2. In Bangladesh, however, the scholarship has looked more particularly at the consequences of recurring natural disasters such as floods, which increase the vulnerability of women and compel households to come up with alternative coping strategies and mechanisms of survival. See, for instance, Haque and Zaman (Citation1989), Ikeda (Citation1995), Nasreen (Citation1999), Del Ninno et al. (Citation2001), Ahsan and Khatun (Citation2004). While there are many obvious similarities in the social crises generated by recurrent violence and periodic natural disasters, there are also some crucial differences. In ethnic violence, men are usually the targets of killings by each community involved; women may be subjected to sexual assault and, sometimes, killed. Apart from the destruction of homes and property, violence of this kind tears neighbourhoods apart and ranges communities against each other. This paper focuses only on situations arising out of ethnic conflict. My material relates to Muslims in western India, who have been the targets of increasing violence over the last decade or more.

3. There are many studies, including some general works such as that by Byrne (Citation1996). Some studies are mentioned here from ethnic and strife-torn areas. See Olmsted (Citation1997) on Palestine, Nnaemeka (Citation1997) on Nigeria, Newbury and Baldwin (Citation2000) on Rwanda, Clark (Citation1994) on West Africa, and Ogden (Citation2000) on Kosovo.

4. See Human Rights Watch (Citation2003) report and the Youth for Unity and Voluntary Action (1996) report for a brief discussion of these kinds of concerns.

5. The data in the next few paragraphs is based on the Social, Economic and Educational Status of the Muslim Community of India (Sachar Committee Report) (Government of India 2006). See also Razzack and Gumber (Citation2002).

6. As Aminaben in the Muslim-dominated area of Ahmedabad's Juhapura said to me:

[W]e are safe here. But how is this? They [Hindus] close off all our options to move out from here. We are confined here, but within two or three months of the riots, they started coming here. They bring their carts and park them here, and bring their goods into our area to sell. But [we] are not allowed to go out and cannot venture into their areas.

7. Though one cannot reach a strong conclusion on this complex issue I mention it here because it helps us to understand that the expectation of violence can influence the desire for sons in opposing ways. One of the women I spoke to in Ahmedabad mentioned, a little coyly, about wanting to have more than one son because ‘who knows what will happen? We will need them to protect us’.
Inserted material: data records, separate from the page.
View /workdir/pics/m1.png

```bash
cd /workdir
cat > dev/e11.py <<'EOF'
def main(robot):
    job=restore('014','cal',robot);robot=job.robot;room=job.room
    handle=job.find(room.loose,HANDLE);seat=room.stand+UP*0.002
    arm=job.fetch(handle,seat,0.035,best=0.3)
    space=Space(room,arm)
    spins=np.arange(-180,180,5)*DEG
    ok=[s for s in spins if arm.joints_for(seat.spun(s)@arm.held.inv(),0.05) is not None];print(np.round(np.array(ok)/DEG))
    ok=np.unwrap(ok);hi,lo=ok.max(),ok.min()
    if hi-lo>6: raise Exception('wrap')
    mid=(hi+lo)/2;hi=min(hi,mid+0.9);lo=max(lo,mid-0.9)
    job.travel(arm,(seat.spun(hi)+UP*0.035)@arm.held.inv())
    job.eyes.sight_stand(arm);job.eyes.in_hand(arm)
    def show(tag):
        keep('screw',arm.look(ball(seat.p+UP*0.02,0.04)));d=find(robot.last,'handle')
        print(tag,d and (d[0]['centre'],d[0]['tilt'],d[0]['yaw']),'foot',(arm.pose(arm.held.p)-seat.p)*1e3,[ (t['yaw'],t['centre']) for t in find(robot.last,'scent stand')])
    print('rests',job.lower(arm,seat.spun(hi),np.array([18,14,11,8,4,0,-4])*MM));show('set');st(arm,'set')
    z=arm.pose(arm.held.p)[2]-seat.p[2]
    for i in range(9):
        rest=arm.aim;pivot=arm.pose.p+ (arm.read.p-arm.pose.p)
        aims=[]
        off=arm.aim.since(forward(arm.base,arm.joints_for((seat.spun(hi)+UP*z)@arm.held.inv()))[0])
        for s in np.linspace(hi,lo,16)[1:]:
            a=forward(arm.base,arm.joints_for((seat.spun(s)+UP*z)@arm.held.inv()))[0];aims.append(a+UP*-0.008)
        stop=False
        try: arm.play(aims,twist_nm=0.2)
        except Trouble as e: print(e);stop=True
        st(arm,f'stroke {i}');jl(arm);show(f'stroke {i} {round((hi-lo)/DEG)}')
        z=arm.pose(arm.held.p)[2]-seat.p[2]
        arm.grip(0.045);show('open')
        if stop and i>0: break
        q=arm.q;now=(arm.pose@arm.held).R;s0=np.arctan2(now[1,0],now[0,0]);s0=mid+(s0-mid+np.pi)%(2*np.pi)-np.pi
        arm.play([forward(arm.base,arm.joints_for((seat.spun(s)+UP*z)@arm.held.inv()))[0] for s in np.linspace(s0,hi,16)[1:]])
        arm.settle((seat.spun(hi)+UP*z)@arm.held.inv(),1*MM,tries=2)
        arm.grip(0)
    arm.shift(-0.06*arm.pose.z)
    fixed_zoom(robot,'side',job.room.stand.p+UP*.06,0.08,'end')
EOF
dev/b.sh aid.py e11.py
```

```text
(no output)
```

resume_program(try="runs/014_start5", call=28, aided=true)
8. For a more elaborate discussion of the targeting of Indian Muslim men during ethnic conflicts or after a terror attack, see Robinson (Citation2005) and Dayal (Citation2002).

9. Other scholars have argued similarly, based on research in different contexts. See, for instance, Sweetman (Citation1999), Maria (Citation1995), Lebra (Citation1984), Folbre (Citation1994) and Uberoi (Citation1996).

10. By purdah I am referring to the norms of seclusion for Muslim women. These include restrictions on mobility outside the home and on interacting with unrelated men. They also include, importantly, norms of dress. For most of the women referred to in this paper, the purdah is usually a full black outer-garment worn over the clothes with a separate veil covering the face. Some of the older women, though, may only cover their heads.

11. SEWA is a trade union of self-employed women working in the unorganized sector. It was started in Ahmedabad in 1971 and registered as a trade union in 1972. It has now spread its work to different parts of the country.

12. However, there are also indications that the experience of this kind of violence has been a wake-up call for many Muslims, particularly in western India. Muslims were strongly struck by their own invisibility at levels of power and influence after the ferocious Mumbai violence of 1992–1993. The realization has given rise to several efforts at the grassroots to draw Muslims of capability out of poverty into education, and so prepare them for the professions and various levels of government and public sector employment. Similar efforts are now coming to light in Gujarat as well.